One of the great tragedies in modern memory is the extinction of the Yangtze Dolphin. The Yangtze Dolphin is the first large animal in 50 years to be driven from the planet, and only the fourth entire mammal family in 500 years to be destroyed. Having lived on the planet for 20 million years, time of death was called on Wednesday 8th August with the dolphin officially declared extinct by a report in the journal of the Royal Society, Biology Letters. It is the first species of cetacean (whale, dolphin or porpoise) to be killed off by human activity.

The Yangtze Dolphin was no ordinary dolphin, and the extinction was not of the kind that occurs throughout the natural course of evolution. The Yangtze Dolphin is a freshwater dolphin that separated from other species millions of years ago, and had evolved so distinctly that it qualified as a mammal family in its own right.

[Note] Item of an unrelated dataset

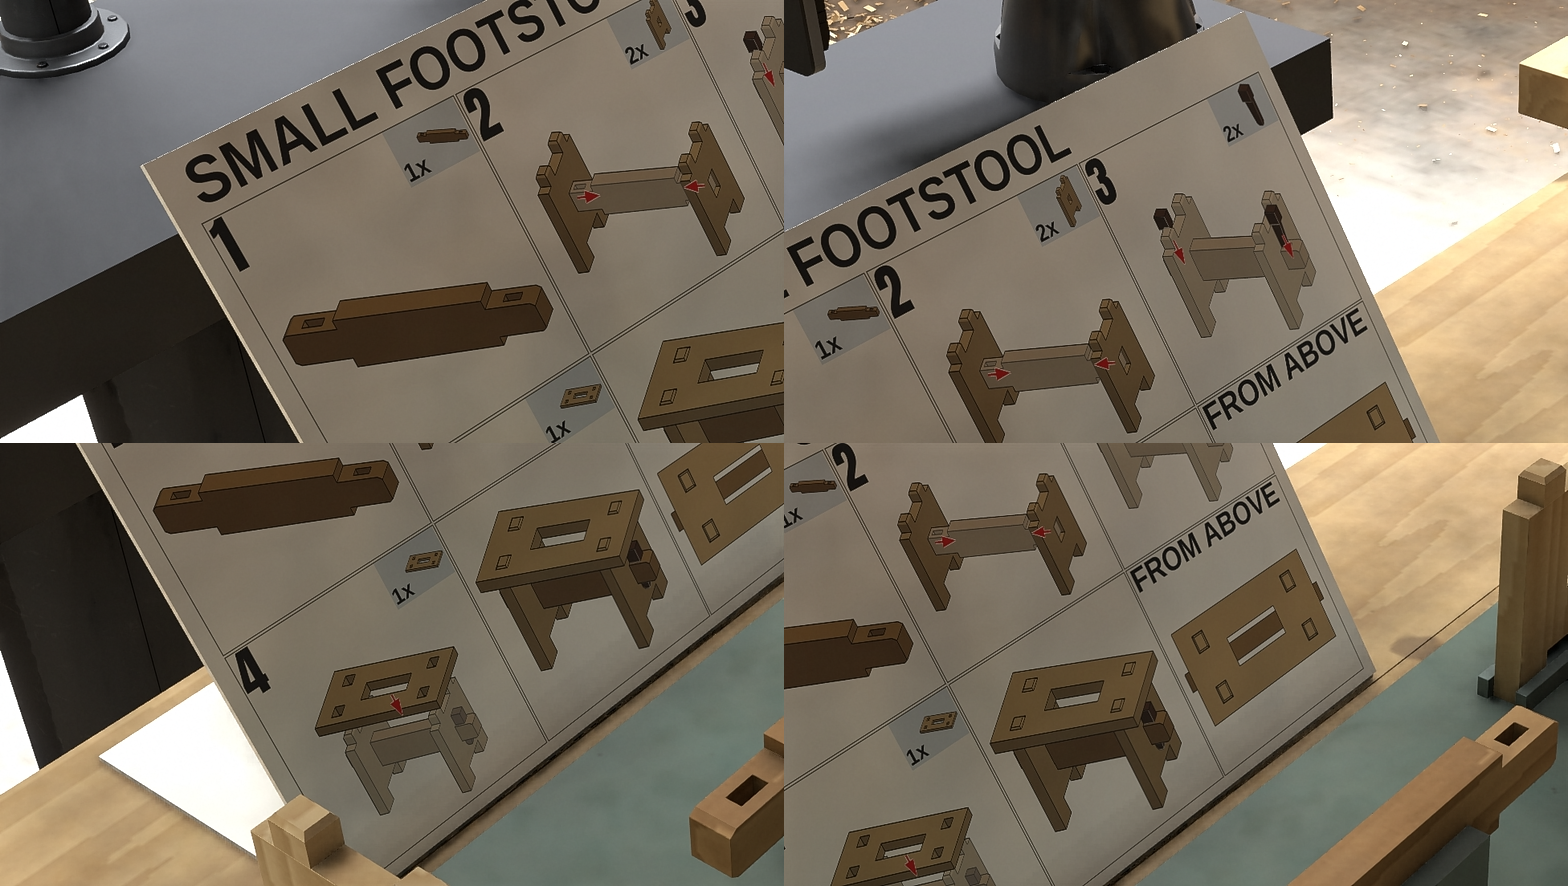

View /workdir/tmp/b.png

The extinction is a dangerous warning. An astounding 10 percent of the world’s population – 600 million people – live in the Yangtze basin. Human activity in the region, including shipping and fishing, is to blame for the dolphin's demise. Container ships and the nets of fishermen have killed off the dolphin, otherwise known as baiji or white-fin. The dangerous fact is that the Yangtze has lost its top predator and the ecosystem is in a state of collapse. The collapse of the Yangtze ecosystem could effect the welfare and livelihoods of these 600 million people.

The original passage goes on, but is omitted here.